A shiny black van pulls up, wheels skidding on gravel. Five, maybe six men step out all at once. They wear black t-shirts and army fatigues. Their heads are shaved, slick with sweat in the afternoon sun. Their arms are huge, squeezed into those shirts a few sizes too small. All at once they circle a fruit stand by the road. It is made of plywood, held together with a few screws. One good sneeze could level it. Rows of torpedo shaped melons sit on bulging shelves, below them a cage full of watermelons. The men yank smartphones from their pockets, taking pictures, making calls. I assume they are some covert team that extorts vendors, either sending them home and destroying the fruit or worse. I somehow expect the man does not have a permit and the right papers to sell anything. In Russia, you need permission to do just about anything. There are no five year olds with lemonade stands here. 

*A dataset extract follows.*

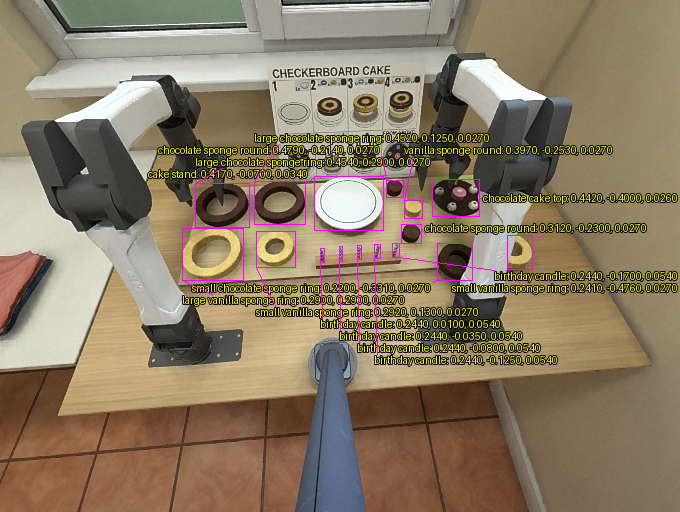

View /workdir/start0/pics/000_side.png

I cross the street, distancing myself as I glimpse the men between the cars and trolley buses that pass between us. One of the men is holding up a giant watermelon, knocking his knuckles on it. I think he is about to throw it to the ground, or break it in half across his knee. I think the seller is deciding where to run, understanding there is nowhere he can go. Maybe just walk away, and pretend he was never there, just keep going until he gets to the river, jump in, swim across, pull himself to the next road and just keep going.